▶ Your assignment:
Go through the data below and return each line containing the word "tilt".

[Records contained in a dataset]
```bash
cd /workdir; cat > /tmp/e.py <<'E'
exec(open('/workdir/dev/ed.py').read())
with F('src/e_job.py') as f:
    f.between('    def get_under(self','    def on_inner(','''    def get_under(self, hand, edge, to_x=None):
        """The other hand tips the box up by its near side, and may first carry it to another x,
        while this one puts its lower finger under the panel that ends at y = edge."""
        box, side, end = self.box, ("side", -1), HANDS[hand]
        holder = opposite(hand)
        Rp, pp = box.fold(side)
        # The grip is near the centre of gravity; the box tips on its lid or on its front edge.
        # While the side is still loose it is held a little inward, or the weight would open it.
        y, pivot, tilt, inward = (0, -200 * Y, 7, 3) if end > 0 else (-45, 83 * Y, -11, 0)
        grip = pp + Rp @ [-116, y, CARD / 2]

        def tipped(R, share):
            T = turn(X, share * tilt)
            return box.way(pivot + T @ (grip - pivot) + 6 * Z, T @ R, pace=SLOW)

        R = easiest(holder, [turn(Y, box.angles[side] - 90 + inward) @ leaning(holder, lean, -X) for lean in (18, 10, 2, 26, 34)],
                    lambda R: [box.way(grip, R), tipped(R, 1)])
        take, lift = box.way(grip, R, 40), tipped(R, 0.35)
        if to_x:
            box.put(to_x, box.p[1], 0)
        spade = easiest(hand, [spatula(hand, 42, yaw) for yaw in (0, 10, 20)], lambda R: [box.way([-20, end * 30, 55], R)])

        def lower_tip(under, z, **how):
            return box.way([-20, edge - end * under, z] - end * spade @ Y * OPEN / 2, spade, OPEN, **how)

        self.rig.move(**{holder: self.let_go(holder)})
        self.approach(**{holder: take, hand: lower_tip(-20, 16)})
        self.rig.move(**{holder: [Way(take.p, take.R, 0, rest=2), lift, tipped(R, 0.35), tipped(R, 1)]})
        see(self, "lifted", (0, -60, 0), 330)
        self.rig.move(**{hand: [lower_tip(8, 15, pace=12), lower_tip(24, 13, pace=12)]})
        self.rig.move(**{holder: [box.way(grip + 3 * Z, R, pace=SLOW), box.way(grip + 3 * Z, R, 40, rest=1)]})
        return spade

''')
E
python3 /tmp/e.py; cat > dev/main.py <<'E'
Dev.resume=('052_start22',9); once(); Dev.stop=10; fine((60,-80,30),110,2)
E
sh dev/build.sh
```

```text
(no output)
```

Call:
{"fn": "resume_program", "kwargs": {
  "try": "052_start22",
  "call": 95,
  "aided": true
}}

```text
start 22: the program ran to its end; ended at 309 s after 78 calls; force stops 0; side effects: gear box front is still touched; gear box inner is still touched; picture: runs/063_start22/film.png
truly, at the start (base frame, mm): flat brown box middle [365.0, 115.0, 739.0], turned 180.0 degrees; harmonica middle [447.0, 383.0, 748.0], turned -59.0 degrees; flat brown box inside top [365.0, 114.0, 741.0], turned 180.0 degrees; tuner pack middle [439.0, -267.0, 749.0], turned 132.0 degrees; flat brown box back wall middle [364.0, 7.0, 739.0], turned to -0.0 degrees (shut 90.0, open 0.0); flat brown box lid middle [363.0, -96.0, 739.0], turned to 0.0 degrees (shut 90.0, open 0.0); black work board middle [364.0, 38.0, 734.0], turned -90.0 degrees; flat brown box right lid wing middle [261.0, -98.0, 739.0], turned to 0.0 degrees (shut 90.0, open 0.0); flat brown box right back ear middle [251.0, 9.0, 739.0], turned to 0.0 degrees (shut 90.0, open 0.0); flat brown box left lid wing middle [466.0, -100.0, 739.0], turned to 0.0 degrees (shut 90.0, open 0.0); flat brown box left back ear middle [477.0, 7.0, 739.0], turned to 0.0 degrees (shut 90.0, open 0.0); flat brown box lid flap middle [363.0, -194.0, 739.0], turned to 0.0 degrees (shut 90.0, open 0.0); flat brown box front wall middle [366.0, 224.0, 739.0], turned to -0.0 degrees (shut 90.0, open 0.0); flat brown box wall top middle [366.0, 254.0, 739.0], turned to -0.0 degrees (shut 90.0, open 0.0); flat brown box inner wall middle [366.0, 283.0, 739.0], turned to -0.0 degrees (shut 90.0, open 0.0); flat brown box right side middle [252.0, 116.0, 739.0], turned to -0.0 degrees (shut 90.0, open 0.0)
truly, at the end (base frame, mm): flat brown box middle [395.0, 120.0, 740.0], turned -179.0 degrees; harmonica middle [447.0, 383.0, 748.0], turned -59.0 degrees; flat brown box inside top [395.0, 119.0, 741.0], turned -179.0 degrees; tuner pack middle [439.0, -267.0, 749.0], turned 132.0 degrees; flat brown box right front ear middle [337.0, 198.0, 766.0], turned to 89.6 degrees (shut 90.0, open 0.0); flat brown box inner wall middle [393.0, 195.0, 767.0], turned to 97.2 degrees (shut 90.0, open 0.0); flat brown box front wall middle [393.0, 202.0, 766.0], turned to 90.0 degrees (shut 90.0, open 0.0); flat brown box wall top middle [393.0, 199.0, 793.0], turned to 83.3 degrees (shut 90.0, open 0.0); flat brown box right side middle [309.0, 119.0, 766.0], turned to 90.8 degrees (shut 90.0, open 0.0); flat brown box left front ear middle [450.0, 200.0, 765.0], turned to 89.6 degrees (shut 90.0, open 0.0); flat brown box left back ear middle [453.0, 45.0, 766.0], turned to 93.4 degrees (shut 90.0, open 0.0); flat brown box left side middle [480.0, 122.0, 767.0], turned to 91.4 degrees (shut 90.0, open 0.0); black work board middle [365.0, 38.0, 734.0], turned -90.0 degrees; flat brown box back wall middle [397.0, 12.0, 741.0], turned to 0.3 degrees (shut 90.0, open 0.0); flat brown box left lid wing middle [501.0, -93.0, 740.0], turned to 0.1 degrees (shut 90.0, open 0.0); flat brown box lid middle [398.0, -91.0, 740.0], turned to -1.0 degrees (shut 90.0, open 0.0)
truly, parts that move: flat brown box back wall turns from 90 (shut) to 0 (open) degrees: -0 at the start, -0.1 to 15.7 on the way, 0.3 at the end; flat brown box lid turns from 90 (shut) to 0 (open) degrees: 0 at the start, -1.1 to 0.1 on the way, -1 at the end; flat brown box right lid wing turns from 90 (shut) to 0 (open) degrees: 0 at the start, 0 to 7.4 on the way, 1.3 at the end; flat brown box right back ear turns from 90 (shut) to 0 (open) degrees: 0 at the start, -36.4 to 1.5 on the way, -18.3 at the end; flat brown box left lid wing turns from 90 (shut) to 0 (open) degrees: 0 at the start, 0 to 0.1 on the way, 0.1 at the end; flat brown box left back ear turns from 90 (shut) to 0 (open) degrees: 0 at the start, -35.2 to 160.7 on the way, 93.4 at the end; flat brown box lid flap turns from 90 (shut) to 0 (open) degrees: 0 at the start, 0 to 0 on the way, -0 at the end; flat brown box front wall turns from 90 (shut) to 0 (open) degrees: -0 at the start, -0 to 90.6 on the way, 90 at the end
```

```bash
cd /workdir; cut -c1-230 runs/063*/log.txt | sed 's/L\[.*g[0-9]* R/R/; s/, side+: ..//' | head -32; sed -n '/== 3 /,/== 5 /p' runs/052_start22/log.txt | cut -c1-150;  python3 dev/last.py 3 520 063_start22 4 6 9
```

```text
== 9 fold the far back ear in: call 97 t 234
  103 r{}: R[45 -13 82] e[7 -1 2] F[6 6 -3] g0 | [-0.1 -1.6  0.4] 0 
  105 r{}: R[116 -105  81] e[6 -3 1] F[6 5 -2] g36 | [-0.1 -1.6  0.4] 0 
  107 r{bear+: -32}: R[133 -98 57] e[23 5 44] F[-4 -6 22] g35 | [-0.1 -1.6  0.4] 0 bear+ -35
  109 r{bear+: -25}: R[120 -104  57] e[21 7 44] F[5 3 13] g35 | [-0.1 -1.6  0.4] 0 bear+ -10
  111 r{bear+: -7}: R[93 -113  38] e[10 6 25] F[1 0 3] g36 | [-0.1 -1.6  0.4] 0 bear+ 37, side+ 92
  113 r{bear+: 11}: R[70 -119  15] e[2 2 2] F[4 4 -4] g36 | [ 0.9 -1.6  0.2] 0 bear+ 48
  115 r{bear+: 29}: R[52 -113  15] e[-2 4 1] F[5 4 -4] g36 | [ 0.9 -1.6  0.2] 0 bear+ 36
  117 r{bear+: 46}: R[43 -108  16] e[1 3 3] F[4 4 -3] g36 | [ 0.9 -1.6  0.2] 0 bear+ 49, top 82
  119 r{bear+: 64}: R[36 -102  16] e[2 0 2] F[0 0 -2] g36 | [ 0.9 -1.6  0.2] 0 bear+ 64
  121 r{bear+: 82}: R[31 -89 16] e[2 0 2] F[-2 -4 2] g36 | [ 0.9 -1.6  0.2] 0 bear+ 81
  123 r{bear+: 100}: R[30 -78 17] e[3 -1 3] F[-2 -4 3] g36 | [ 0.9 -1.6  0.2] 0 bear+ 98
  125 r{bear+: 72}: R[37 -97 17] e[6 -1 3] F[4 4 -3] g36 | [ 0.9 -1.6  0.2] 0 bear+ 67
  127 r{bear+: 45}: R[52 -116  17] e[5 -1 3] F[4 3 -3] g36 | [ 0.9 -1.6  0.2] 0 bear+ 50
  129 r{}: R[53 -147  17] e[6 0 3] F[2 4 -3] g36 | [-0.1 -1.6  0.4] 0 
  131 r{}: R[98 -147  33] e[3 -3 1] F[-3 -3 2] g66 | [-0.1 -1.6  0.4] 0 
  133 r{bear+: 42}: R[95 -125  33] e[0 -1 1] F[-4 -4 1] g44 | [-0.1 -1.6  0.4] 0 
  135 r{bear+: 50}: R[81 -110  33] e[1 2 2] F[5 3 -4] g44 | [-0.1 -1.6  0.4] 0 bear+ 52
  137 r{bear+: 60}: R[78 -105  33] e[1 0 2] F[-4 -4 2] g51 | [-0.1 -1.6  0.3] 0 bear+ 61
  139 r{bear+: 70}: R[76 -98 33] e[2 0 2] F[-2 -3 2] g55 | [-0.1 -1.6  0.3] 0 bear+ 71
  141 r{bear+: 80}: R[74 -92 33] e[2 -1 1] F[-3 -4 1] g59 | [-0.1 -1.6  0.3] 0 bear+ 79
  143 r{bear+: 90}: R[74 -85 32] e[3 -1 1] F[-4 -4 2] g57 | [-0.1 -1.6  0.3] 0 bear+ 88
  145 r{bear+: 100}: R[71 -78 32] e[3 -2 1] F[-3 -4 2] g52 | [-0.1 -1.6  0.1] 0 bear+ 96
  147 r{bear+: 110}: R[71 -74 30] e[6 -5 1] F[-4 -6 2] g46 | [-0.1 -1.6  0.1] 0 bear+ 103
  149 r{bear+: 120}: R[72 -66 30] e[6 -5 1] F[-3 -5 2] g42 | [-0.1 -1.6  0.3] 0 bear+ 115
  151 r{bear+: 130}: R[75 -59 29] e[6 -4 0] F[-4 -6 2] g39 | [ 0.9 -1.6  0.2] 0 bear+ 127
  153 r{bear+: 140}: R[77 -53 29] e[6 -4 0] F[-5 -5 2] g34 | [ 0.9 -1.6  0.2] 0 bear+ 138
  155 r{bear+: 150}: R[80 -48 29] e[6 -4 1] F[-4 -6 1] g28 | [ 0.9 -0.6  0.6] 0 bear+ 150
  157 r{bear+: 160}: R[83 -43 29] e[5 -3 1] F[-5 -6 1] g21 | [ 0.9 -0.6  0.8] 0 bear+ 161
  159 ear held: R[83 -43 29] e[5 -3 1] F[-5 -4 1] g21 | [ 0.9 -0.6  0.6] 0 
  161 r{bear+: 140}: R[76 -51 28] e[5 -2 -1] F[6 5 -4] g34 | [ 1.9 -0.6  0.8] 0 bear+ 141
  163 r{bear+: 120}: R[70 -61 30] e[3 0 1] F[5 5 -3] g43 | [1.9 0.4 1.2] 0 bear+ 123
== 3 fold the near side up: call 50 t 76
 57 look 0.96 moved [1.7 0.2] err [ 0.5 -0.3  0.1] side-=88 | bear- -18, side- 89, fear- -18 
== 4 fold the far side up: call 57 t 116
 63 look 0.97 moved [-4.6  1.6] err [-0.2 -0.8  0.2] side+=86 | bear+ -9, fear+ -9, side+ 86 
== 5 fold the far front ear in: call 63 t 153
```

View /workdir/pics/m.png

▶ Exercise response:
        y, pivot, tilt, inward = (0, -200 * Y, 7, 3) if end > 0 else (-45, 83 * Y, -11, 0)
            T = turn(X, share * tilt)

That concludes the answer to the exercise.